Critics of VR worry, too, about how this immersive technology will transform our understanding of what is “real” and change our relationship with the world around us. If someone uses VR long enough, can it replace real life? This idea was recently tested in an experiment described by Jeremy Bailenson, the founding director of Stanford’s Virtual Human Interaction Lab, in his book Experience on Demand. Bailenson writes of how a German psychologist conducted a study on himself in which he spent a full day and night in a virtual reality experience. Over the course of those twenty-four hours, he began to confuse the virtual reality experience for his actual reality.
Even so, Bailenson is not deeply concerned that computer-generated experiences will replace reality. He writes, “The most amazing moment in VR is the moment when you take the [head- mounted display] off and are flooded with the full gamut of subtle sensory inputs that VR can’t capture—fine gradations of light, smells, the sensation of air moving on your skin…These are all sensations that are incredibly difficult, if not impossible, to effectively simulate in a virtual world. In a strange way, VR helps you to appreciate the real world more.”
Still, many critics worry about the long-term social, mental, and physical effects of futuristic and dizzying head-trips to the Great Wall of China or the moons of Mars. In December 2017, the first VR-related death occurred. In Russia, a user was so immersed in VR that he forgot the physical layout of his room, fell through a glass table, and bled to death, according to Balienson’s research.

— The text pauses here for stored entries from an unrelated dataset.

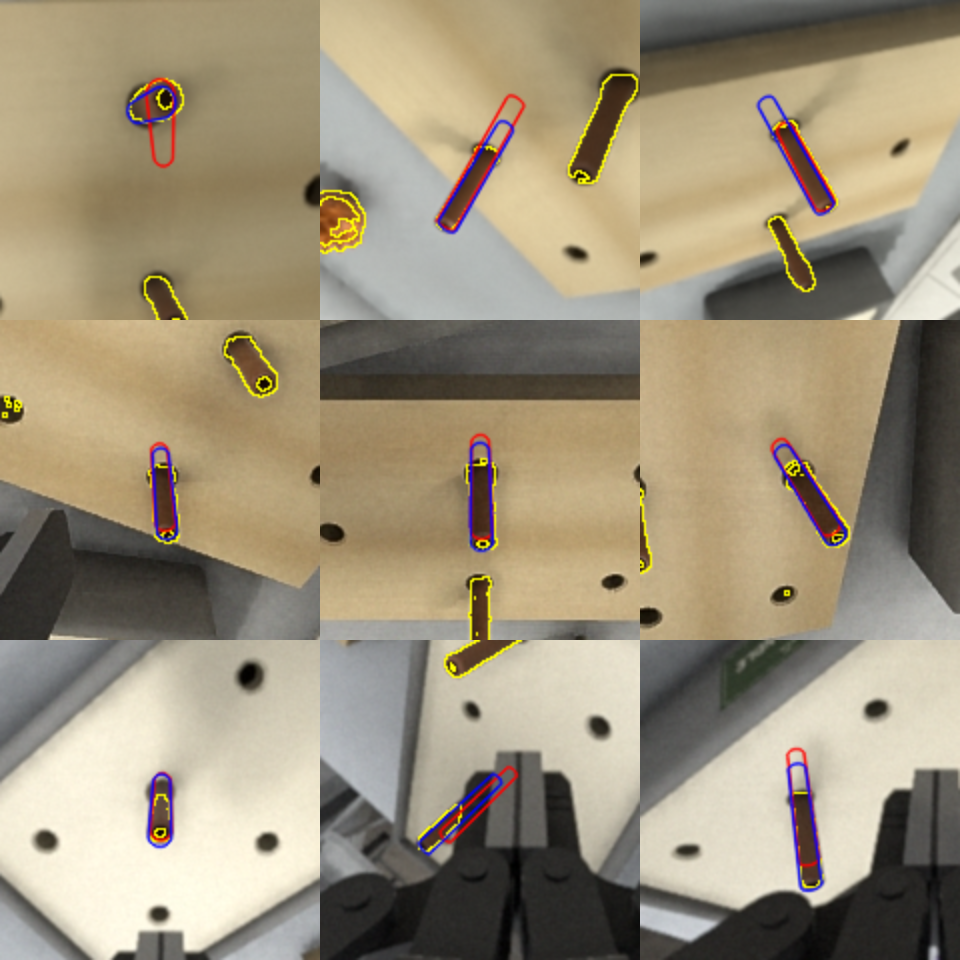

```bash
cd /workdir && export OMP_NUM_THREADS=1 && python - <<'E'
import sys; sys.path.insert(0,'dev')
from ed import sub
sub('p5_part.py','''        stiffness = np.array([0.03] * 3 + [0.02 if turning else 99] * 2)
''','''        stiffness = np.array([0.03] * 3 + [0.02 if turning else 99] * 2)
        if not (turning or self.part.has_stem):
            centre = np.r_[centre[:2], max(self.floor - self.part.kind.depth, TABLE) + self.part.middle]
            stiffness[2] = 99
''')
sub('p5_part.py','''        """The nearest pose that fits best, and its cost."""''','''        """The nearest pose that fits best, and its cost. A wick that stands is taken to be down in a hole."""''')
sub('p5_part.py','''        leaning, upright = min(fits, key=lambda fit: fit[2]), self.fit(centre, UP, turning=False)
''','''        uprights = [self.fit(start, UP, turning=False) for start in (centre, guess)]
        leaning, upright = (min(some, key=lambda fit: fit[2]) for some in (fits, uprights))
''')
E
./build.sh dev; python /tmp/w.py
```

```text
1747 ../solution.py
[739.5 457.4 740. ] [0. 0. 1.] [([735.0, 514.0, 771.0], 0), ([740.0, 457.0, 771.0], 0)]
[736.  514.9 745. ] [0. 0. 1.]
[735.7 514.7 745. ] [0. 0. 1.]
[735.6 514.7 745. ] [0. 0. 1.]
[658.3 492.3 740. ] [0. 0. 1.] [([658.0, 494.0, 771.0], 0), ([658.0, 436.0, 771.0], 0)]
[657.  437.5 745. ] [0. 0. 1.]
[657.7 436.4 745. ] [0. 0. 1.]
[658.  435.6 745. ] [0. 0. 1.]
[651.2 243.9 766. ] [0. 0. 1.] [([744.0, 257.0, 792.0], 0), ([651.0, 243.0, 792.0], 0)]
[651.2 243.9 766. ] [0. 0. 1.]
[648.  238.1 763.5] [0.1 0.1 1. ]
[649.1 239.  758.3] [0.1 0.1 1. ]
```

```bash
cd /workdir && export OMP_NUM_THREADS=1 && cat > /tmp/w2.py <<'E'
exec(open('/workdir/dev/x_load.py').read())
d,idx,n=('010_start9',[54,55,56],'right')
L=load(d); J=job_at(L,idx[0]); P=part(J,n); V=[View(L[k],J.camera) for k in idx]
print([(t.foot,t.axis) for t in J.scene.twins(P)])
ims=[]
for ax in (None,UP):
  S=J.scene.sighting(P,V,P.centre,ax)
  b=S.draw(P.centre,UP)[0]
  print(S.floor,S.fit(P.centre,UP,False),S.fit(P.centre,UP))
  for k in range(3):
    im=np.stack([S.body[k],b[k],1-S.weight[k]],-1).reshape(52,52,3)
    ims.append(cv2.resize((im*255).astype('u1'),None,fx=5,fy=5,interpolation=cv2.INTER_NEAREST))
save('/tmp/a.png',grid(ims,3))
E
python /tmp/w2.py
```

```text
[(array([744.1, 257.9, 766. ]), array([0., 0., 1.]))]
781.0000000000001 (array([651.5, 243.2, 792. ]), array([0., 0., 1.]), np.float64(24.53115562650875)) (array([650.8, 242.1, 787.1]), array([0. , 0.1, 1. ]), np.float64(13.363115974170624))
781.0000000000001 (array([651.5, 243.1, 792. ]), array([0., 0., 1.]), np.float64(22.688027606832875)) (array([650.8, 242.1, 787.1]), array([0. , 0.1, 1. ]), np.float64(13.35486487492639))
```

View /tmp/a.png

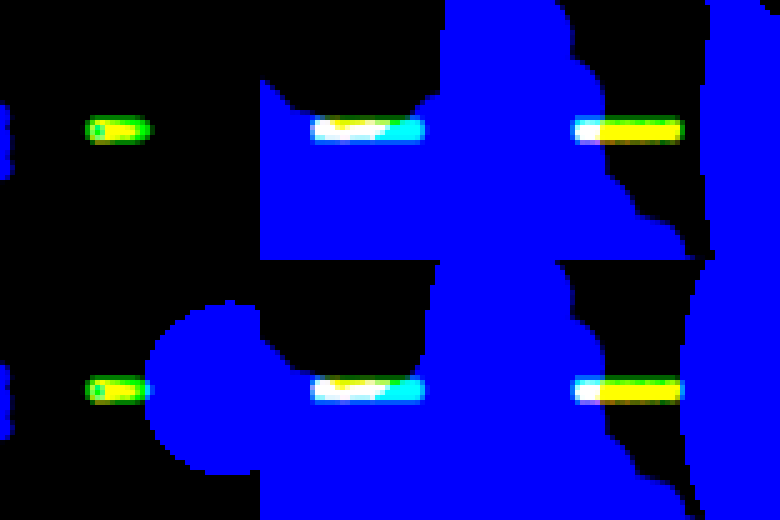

If someone uses VR long enough, can it replace real life?
“There is no doubt that the concerns are real— distraction, addiction, simulator sickness, privacy concerns, and unethical use cases,” Bailenson told me. The key, though, is “to be transparent about these concerns now, and to design VR platforms, hardware, and policy norms to ensure the medium thrives while minimizing the downsides.”
When I put on the headset at CCAM, the white- walled computer classroom transformed into New York City’s bright and colorful midnight in Times Square. I am not surprised that VR users say they become so immersed in the experience they forget their body remains in the physical world.

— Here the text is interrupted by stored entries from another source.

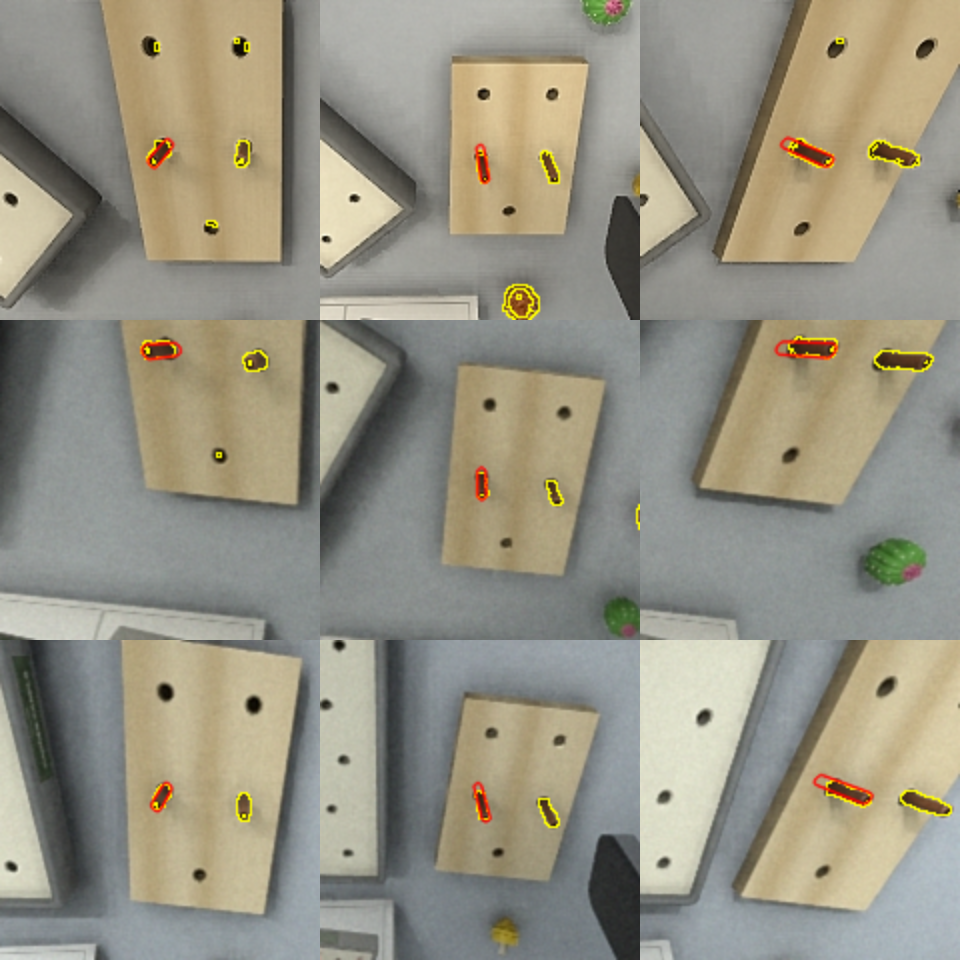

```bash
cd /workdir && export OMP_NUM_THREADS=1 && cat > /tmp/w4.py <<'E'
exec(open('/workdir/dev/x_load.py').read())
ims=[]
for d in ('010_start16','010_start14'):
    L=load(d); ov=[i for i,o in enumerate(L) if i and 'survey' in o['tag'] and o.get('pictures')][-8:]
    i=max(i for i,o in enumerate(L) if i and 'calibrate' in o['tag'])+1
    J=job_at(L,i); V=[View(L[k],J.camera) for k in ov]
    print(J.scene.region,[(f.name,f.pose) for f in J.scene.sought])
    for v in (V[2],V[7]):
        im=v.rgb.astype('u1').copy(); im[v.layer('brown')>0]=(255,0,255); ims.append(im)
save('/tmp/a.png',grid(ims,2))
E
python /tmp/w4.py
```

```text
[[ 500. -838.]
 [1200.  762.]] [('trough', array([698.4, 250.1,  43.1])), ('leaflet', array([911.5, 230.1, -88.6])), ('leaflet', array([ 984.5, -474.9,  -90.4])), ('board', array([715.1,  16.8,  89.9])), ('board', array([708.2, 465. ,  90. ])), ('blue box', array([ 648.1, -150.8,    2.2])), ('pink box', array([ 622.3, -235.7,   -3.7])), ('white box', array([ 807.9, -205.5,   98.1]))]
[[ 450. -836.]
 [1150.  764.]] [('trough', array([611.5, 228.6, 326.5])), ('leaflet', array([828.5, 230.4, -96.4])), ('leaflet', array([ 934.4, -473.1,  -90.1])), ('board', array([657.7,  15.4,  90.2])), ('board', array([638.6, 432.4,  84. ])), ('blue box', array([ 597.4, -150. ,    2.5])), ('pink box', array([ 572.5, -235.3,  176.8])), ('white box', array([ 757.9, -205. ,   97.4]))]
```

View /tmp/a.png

VR’s immense and still evolving power, many experts warn, demands that users and creators wield the technology carefully.

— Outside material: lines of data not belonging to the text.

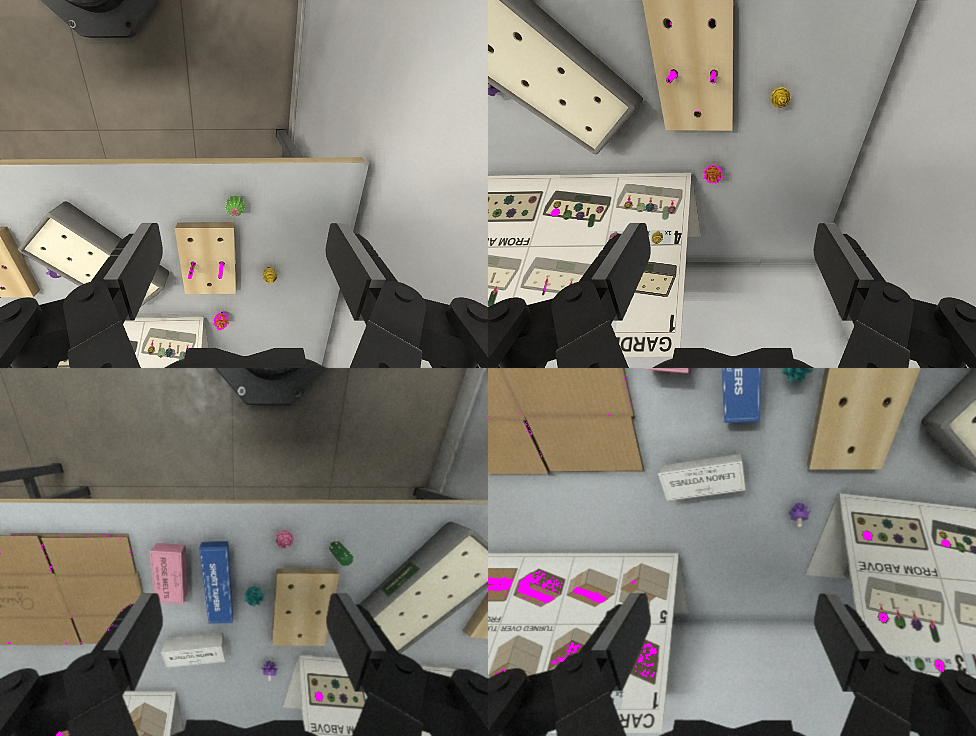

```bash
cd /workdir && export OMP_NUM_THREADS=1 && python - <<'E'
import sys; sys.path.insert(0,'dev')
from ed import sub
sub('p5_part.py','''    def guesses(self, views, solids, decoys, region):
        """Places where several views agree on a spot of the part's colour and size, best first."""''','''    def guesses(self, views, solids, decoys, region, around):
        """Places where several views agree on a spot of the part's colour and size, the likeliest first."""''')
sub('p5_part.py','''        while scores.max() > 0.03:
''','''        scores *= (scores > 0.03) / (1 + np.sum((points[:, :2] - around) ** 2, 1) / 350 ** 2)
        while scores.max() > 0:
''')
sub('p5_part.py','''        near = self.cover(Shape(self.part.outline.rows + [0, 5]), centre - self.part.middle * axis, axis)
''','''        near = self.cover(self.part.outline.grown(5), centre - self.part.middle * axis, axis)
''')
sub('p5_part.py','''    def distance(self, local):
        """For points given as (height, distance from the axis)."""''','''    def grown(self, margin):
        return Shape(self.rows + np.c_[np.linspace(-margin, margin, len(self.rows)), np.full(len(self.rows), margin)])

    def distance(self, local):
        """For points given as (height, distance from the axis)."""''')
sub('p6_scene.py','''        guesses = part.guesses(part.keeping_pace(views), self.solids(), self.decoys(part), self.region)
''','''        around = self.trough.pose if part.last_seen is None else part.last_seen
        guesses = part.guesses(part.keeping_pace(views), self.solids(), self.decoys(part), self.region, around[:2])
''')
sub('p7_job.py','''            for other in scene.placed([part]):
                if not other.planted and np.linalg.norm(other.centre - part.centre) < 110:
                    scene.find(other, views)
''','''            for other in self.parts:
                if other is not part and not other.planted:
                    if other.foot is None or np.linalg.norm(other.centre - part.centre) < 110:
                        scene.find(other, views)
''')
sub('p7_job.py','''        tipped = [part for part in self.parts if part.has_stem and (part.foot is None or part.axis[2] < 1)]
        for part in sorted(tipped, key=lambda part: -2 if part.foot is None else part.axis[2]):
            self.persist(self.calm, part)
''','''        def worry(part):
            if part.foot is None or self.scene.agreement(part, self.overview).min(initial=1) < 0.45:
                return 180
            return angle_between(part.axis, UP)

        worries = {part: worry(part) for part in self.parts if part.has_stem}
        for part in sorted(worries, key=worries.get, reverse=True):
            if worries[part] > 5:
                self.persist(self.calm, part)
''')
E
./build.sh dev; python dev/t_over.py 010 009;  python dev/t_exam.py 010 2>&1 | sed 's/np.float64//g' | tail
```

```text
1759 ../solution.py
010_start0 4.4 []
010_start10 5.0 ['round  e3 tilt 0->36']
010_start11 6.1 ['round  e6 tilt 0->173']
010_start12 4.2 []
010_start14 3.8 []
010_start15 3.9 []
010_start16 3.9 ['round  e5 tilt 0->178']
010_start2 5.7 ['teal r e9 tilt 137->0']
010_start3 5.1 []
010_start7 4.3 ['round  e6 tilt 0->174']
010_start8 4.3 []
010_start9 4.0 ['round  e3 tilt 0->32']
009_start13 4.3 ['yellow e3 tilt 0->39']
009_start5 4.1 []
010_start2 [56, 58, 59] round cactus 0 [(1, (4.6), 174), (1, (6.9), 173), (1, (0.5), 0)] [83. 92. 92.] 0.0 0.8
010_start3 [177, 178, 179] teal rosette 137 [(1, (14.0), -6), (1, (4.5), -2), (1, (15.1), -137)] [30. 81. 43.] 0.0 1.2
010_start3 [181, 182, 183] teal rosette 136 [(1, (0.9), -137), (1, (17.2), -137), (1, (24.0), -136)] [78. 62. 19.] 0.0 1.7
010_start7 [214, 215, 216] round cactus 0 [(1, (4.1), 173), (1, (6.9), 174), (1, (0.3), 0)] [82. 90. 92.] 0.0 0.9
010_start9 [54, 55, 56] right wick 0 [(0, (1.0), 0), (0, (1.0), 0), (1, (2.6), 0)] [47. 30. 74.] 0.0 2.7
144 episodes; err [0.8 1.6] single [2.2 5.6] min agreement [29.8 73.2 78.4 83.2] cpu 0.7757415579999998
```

The creation of socially responsible VR content depends on who rules the virtual realm. This fundamental concern, says Berry, is at the root of his collective’s philosophy. Tech companies such as Facebook and Google are racing to develop the virtual field and reap its financial rewards, perhaps leaving social and ethical obligations behind.
“If we leave it up to industry, no one cares,” Berry said. “I think the goal is to get the people that care about this stuff to ask difficult questions, to consider it a moral issue, a social issue, a cultural issue.”
While acknowledging the ambiguous ethical questions of virtual reality—and its potential dangers—Berry defended his lab’s democratic approach. He said the collective creates a low-stakes environment for experimentation with emerging media and opens the otherwise exclusive field of blended reality to a diversity of perspectives.
“The most powerful piece of technology we actually have is just our open doors,” he added, letting out a burst of laughter as he scanned the lab’s expensive, state-of-the-art equipment.
A blended reality utopia? Perhaps. It remains to be seen whether this technology has the power to withstand the worst of us. Meanwhile, I’m open to immersing myself in our collective imagination.
– Elena DeBre is a sophomore in Pierson College.